Life

5 Things About Your Future More Crucial Than Kids

by JR Thorpe

If you're a woman in your late 20s or early 30s, now is the time when you're likely being asked to frame your future around one crucial question: whether or not you'll have children. Odds are, the people who have spoken to you about this have acted like it's the biggest question you'll ever have to answer in your life, and the one that will most shape your future. But I'm going to propose a different take: that there are more important things to worry about when it comes to looking at the future decades of our lives. I'm not talking about environmental concerns, political worries, or "big issues" (though those are all part of the picture); I mean decisions and opinions about your future that are hugely personally significant, and can in many cases trump or become defining parts of the conversation about "kids versus no kids".

One of the interesting things about motherhood rhetoric is how becoming a mother expected to be the most significant thing to happen in your life; and in part that's realistic. Children represent a giant biological, fiscal, and chronological investment, with a particular burden on the mother as carer, and for many of us, our core choices can follow from a plus or minus sign in the "kids" box.

But even a giant investment should still be examined as part of a portfolio of other massive investments and how they shape our futures. That just makes good business sense. Plus, there are some other decisions that need to be sorted out first before you really dive into the idea of whether you'll have kids — and I'm not talking about whether you'll live in a one or two-bedroom apartment. I'm talking about questions like: What kind of meaning do you want from life? What do you need in order to be sane and happy? What kinds of relationships do you really want in your life, and which ones do you want to roundhouse-kick out the nearest window?

Here are five things that should figure significantly into our concerns about our futures — for many of us, these concerns may need to trump motherhood as the driving factor. Kids are significant signposts, but these decisions are glaring lights on the highway, too.

1. Your Personal Fulfillment

For some people, the answer to the question "what will make you fulfilled and contented as a human being" will automatically be "kids". Which is good; people need to keep having 'em to continue the human race, and it may as well be those who really want them. But the wider question is one that needs to be asked with urgency.

Your decisions about how you find meaning may well be the basis of your happiness; Bob Edelstein wrote for Psychology Today on how the search for "authentic meaning" in human life is one of our prime motivational forces, and how significant it is to our personal satisfaction with our lives. What, at the end of the day, would you look back upon as a "good life"? What would shape its benefits and contributions? That's what really matters.

2. Your Health

Many people believe in using children as someone to look after them when they are old. I'm not condemning that particular opinion, but the perspective surely begs the question: shouldn't we prioritize getting old first? The science of aging is rapidly expanding and we're learning more every day about how the human body begins to degrade and why; but one of the things that should perhaps concern us when envisioning our own futures, more than whether they contain kids, is whether we'll actually be in them. Whether you choose children or not, your own health, and the decisions you make about it, will be one of the greatest determining factors in your future success and happiness.

3. Your Community

Lonely people are, unfortunately, at a disadvantage; a now-famous 2012 study showed that people who live in social isolation are at more risk of health issues, because of the onslaught of loneliness on the body's protective immune system. Children are not a guarantee that isolation isn't on the cards; empty-nesters are often reported to feel an increase in their sense of loneliness and disconnection from others. In other words, it pays to put your time and energy into an investment in social connections; build your life around authentic relationships and support others as much as possible, and you'll be forming a communal shield against some of the riskier parts of human experience in the future.

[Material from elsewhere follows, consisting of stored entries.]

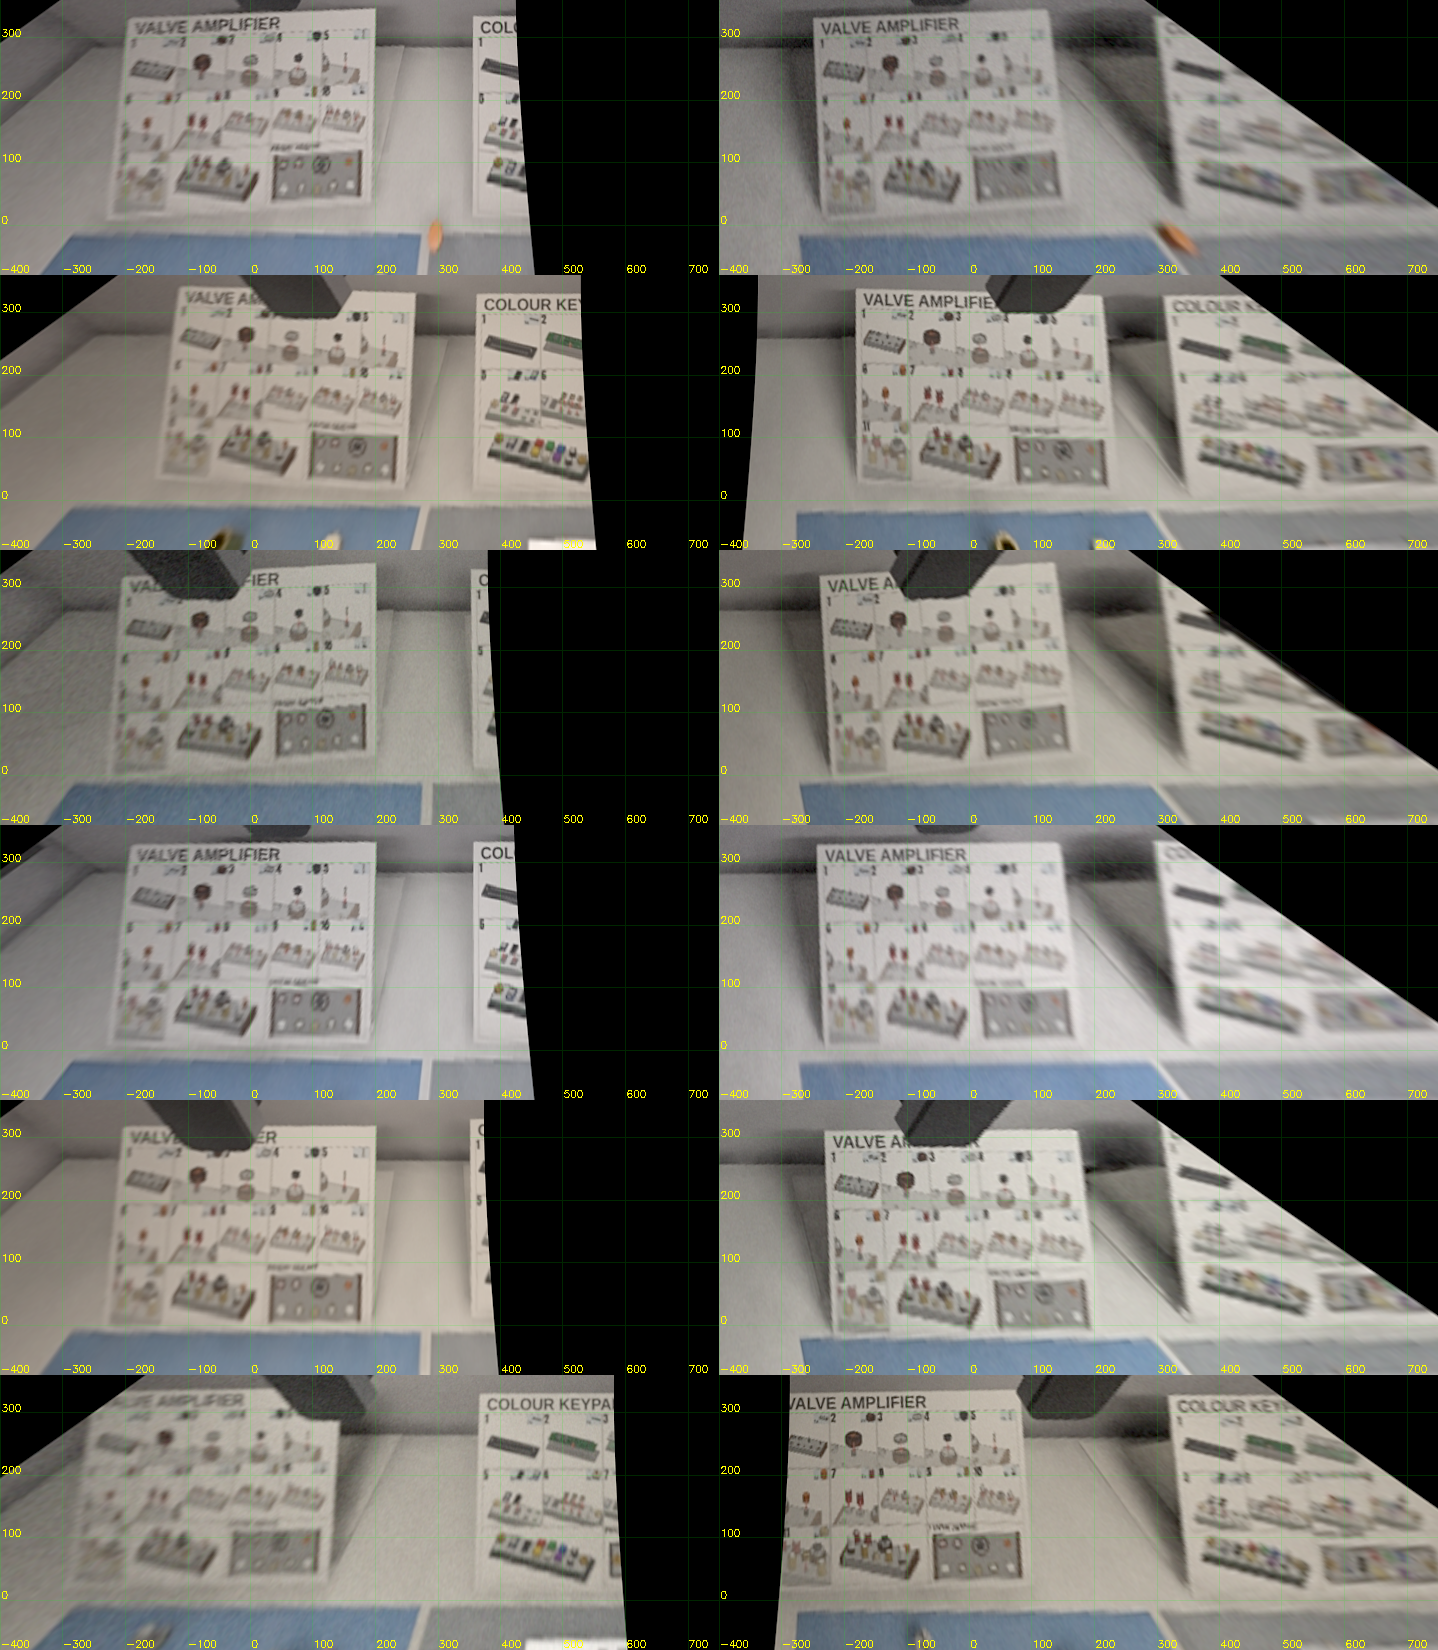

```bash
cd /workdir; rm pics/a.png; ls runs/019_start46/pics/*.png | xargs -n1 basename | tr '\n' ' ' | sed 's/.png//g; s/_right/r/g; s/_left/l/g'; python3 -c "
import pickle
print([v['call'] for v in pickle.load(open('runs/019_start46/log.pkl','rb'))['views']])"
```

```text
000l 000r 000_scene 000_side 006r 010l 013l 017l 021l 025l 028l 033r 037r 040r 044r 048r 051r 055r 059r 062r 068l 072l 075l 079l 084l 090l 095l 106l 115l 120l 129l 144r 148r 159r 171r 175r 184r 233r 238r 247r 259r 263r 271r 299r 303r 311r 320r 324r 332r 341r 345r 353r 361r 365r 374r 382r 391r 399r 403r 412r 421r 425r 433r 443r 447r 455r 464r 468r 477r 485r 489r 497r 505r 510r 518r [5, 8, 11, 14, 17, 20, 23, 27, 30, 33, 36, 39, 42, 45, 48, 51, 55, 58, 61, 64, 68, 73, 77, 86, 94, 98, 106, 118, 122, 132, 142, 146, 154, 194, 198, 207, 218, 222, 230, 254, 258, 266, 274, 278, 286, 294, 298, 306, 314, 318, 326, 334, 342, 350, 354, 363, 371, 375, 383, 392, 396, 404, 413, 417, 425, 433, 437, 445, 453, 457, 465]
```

4. Your Psychological Stability

This is another of those choices that is part of, but not interior to, the decision about children in your life. It needs to be an element in the discussion of psychological health and security: what will, in your future, make you capable of functionality, healthy relationships, and good psychological practices? This is particularly important among those of us with mental health issues, for whom all future concerns, small or large, can hinge on their knock-on effects on our ability to be healthy. Keeping yourself sane long-term should be at the top of the list of things that decide What You're Doing With Your Life. Sanity is precious and brutally difficult to come by for some people; it needs to be cultivated carefully.

5. Your Freedom From Toxic Patterns

Exposure to toxicity in our relationships with others is not uncommon, though it can be exceedingly damaging and destructive, particularly if it figures in our intimate or familial circles. One of the key decisions that needs to be made by adults who come from these places, and even those who don't, is whether they're going to try to break free of those patterns.

Crucially, though, you don't need to have a child and treat it wonderfully to "break the cycle" of damage done by family; developing good boundaries, recognizing toxic and unacceptable behavior, and understanding how to move away from it is enough. If you've been fed toxic behavior your entire life (people not respecting your wishes, guilting or shaming you, ignoring your wants, pushing their own agendas, controlling you), the conscious decision to make different choices is one of the most vital you'll ever make. And it is perfectly fine if that decision includes not to having kids.